This spotlight on his life’s work is all the more welcome, perhaps, since his career has been what he describes as “unusual”.
“Usually at some point as a successful artist you get a lot of attention, in your twenties or thirties, and the rest of your career is built on that early success. To be honest, I never had that big moment. Of course, I was disappointed early on in my career that I didn’t have that, but on the other hand I never went away.
“I’ve been around for 60 years, without ever really having that big moment, the time when I was exactly the right person involved in exactly the right thing at a particular moment. So, to be honest, my big moment is now.”
Craig-Martin is in a position to know all about big moments, since — in parallel with his own career — throughout the art world he is highly respected (I’m going to say revered, though I’m sure he would balk at that) as a teacher. At Goldsmiths college in the late 1980s and early 1990s he taught some of the best-known young British talents of the time, including Damien Hirst, Sarah Lucas and Gary Hume — leading lights of the group that became known as the YBAs — and he has strong views about arts education.
Before we get on to that, though, our starters arrive: his is a brilliant emerald risotto (almost one of his own searing colours), with wild nettle and spinach; mine a prettily fanned-out carpaccio of sea bass, transparent slivers dotted with citrus and tiny punches of chilli. It’s so good that we don’t bother to say anything for a few minutes.
But not for long — Craig-Martin, after half a lifetime as an educator, has thoughts to share.
“In all the years I’ve been teaching, I never advised anyone to become an artist.” He laughs. “But I passionately believe in art education. It would be a great idea if more people who did different things actually went to art school. It produces a different kind of mentality from any other form of education.”
Explain, please?
“With other [types of courses], there’s a subject with a store of knowledge, and accepted parameters, and you’re supposed to work through those. When you go to art school, you’re at an advanced stage the day you start, because the problems you’re facing are the same things all artists face at any stage — you are immediately confronted by ‘what am I going to do, how am I going to do it?’

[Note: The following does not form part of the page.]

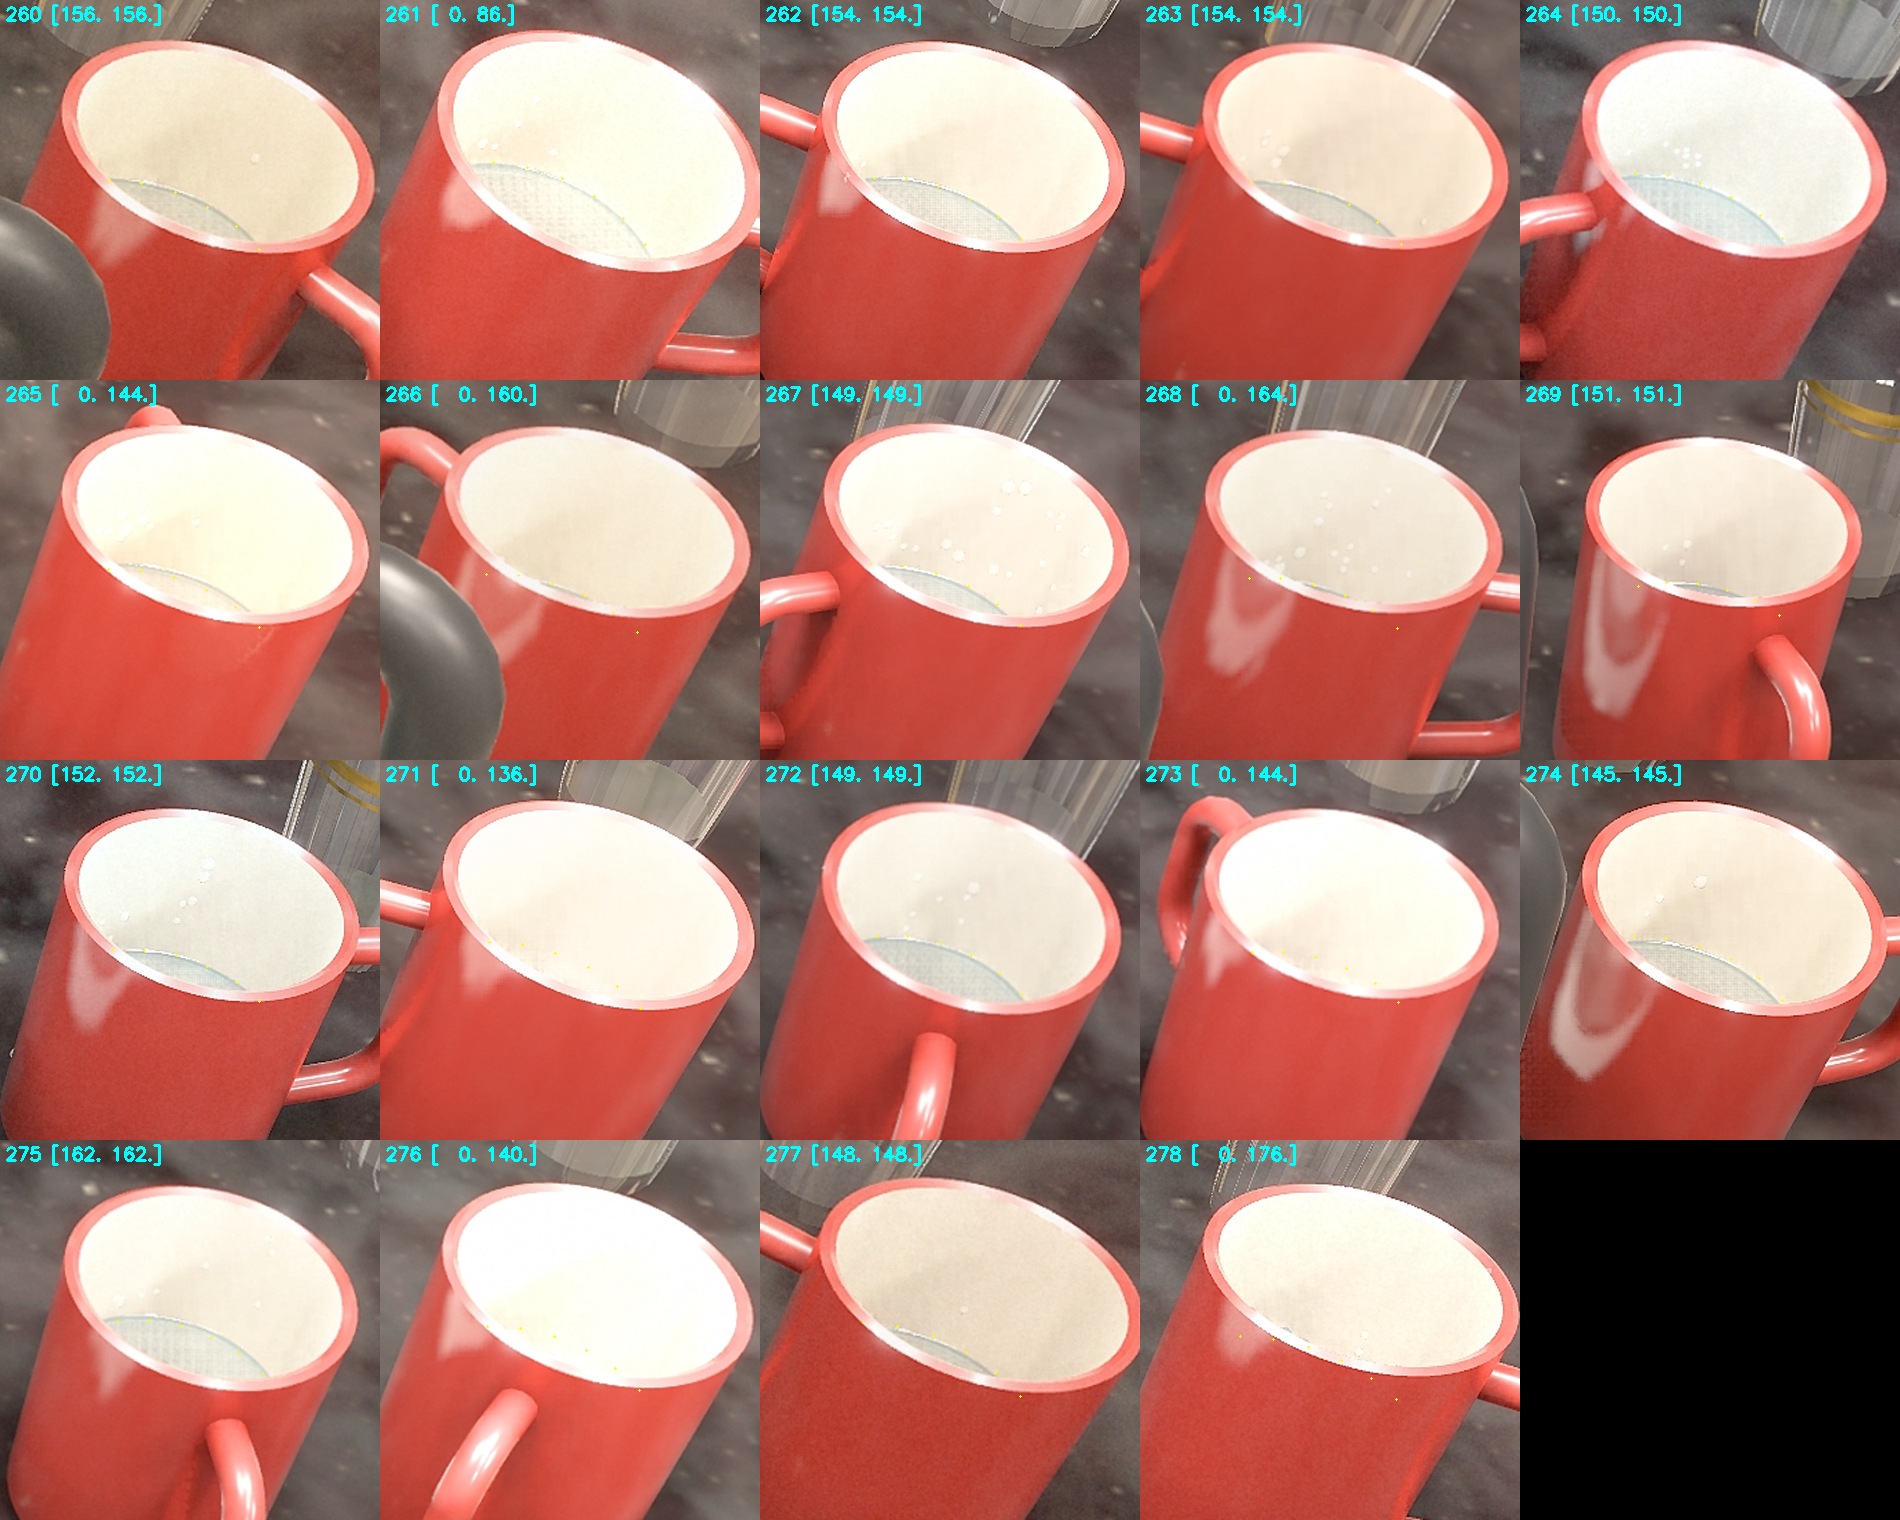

“There isn’t a subject. The closest thing to a subject is you yourself. So art education teaches you your own parameters: self-discipline, adaptability, a kind of self-discovery which you exercise through what you produce. If you don’t have self-motivation, nothing is going to happen.
“So all the things people think they want from other forms of education are there — it produces people who are self-motivated and adaptable in any situation. Skills that are super-transferable.”
This attitude to education, he believes, is an under- recognised British virtue — “The basic education system is very suitable for the teaching of the arts; it’s much less prescriptive [than in other countries].” It was one of the things that drew him to London, in 1966. He was born in Ireland in 1941, but his father, an economist, was working for the British government and the family was based at that point in London.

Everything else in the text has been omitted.